The Mock Trial team is looking forward to competing in person and transplanting the advocacy skills learned on Zoom to in-person tournaments. The team has competed at four in-person competitions and have taken home 8 outstanding attorney/witness awards, and one first-place award (with a perfect record)!
Team “See Rock City” competed at the University of Mississippi and won first place with a perfect (8-0) record. Award winners include Outstanding Witnesses Evan Mukerji and Lakin Breedin. Bella Reed won two outstanding attorney awards, one on the prosecution and one of the defense side of the case.

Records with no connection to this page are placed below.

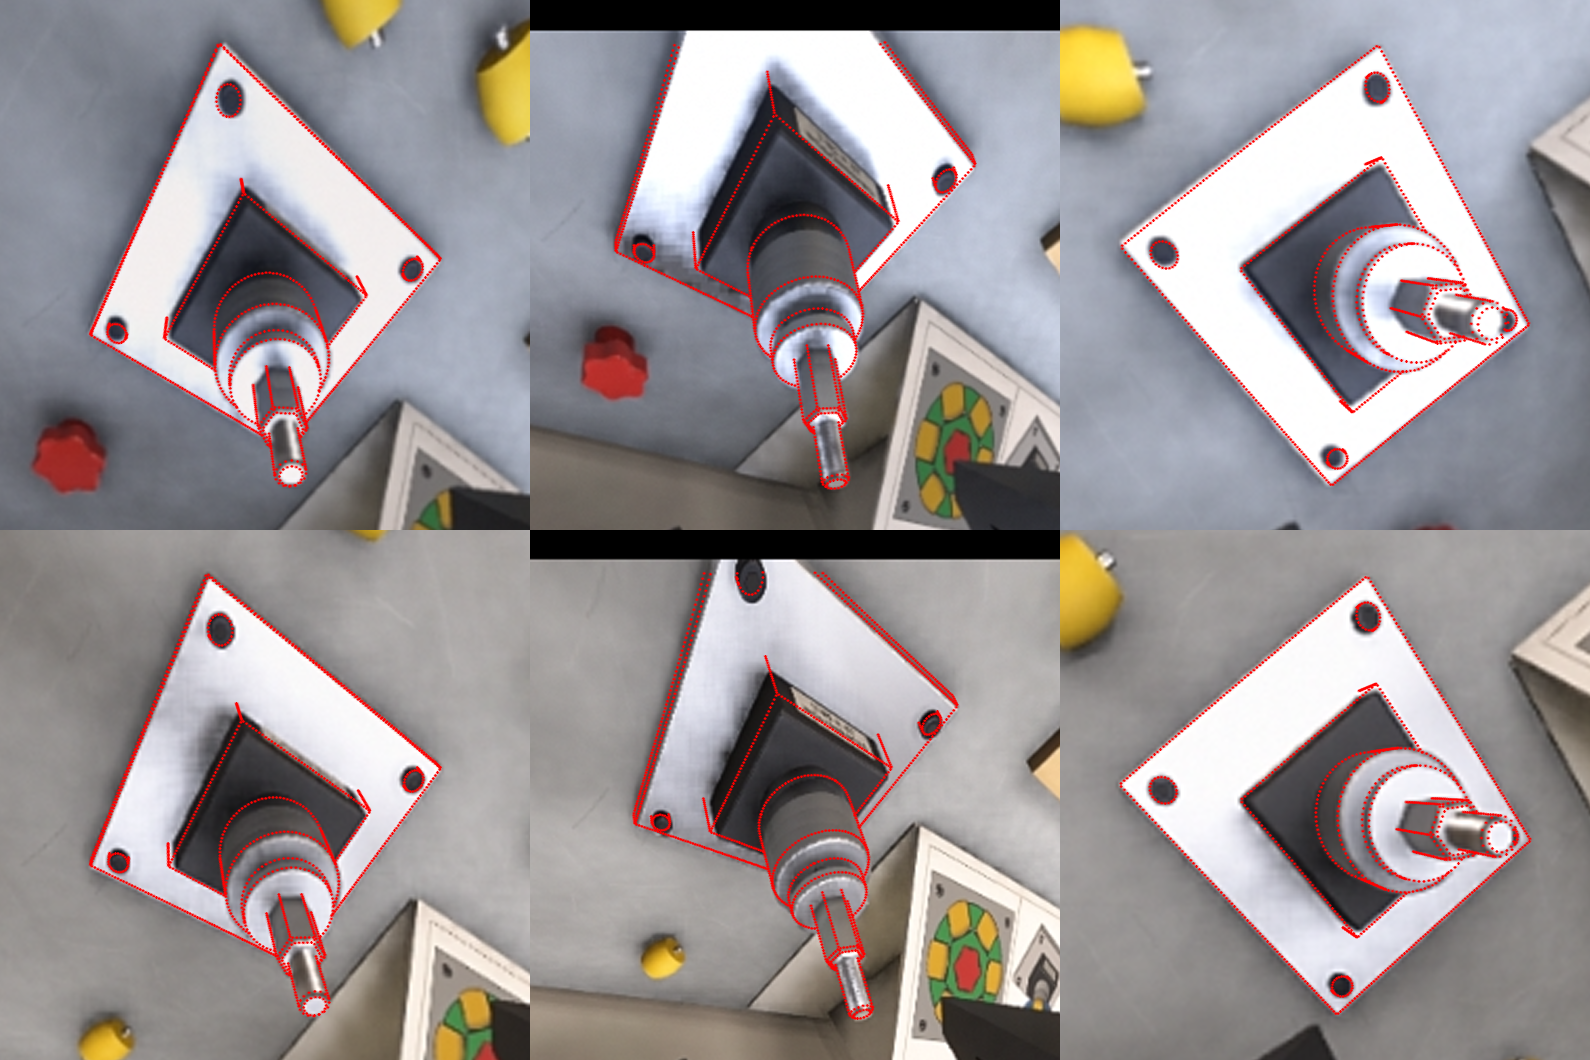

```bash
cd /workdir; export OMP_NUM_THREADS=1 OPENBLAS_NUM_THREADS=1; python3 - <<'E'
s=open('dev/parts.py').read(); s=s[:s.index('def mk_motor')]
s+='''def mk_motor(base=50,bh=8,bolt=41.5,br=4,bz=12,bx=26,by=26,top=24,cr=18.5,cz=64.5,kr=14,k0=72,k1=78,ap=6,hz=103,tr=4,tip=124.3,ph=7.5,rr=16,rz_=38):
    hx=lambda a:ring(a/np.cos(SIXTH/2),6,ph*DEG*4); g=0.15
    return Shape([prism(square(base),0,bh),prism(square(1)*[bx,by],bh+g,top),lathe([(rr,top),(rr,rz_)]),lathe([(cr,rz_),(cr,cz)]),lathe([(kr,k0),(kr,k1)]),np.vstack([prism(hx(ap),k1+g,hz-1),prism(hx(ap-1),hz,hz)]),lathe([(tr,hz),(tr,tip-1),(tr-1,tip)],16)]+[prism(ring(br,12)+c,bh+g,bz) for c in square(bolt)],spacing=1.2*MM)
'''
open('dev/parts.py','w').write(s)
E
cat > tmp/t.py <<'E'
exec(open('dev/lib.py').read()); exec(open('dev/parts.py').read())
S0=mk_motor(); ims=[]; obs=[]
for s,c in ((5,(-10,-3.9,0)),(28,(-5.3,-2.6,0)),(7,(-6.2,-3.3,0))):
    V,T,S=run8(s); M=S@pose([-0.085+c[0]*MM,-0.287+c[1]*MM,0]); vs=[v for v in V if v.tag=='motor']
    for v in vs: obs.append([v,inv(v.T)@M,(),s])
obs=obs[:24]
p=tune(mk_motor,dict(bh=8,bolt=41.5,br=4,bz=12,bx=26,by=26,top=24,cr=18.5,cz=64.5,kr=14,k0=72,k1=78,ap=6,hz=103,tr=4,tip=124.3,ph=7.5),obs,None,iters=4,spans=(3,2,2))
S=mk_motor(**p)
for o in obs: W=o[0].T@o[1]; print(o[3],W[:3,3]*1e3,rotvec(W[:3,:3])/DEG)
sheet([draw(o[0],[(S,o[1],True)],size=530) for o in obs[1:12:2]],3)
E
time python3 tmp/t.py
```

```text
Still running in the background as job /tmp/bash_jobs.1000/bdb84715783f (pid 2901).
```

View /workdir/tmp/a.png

Row 1 (L to R): Megan Engle, Thomas Murphy, Mackenzie Ganey, Reem Wolde. Row 2 (L to R): Natalie Parisi, Lilly Highfill, Evan Mukherji (Captain), Lakin Breedin, Bella Reed (Captain)
Model United Nations
The Model United Nations club at The University of Tennessee is composed of engaged students who travel across the United States to compete in collegiate conferences against other universities. College students convene to participate in crisis simulations, with topics varying from historical and realistic simulations to fictional and hypothetical crises and disputes. Outside the conference, the travel team visits cultural sites and attractions in the various host cities. The travel team attends a half dozen conferences throughout the academic year, with destinations ranging from local southern counterparts (such as the University of North Carolina at Chapel Hill) to national competitions (predominantly in Washington D.C. and Chicago).
Model UN team at training conference held by Elon University this year. (From left to right, back row: Tycho Barnard, Lucas Weires, Jack Robert Huffman, Amritha Thiruveedula, Brent Maples, Andrew Nessari. From left to right, front row: Ahmad Bahar, Nik Bergman, Maxwell Barnard, Peyton King, Sam Konsavage, Casey Mcdonald-Risner, Caleb Lantz, Sophia Milen.)
The organization also holds the Volunteer Model United Nations (VolMUN) conference; VolMUN is a high school conference hosted by the UT organization and staffed by the team’s members. High school students from across Tennessee and surrounding states visit Knoxville and compete for the best delegation award. The delegates discuss contemporary world issues and collaborate to create possible answers to global problems. Ultimately, the conference provides the UT student members with an opportunity to experience Model UN from the organizers' and mediators' perspectives while teaching high school students the importance of cooperation and teamwork.
The Model UN team joined by high school participants during VolMUN conference. This was the last large gathering before the COVID-19 pandemic.
Despite the challenges posed by COVID-19, Model United Nations at UT has persevered and thrived. The team adapted to Zoom-based conferences during the spring of 2021 (for both travel and VolMUN) and adjusted to the new electronic methods as they prepare for the return of in-person competitions. The club is excited to return to the road. The organization is a community of friends working to increase their debate prowess.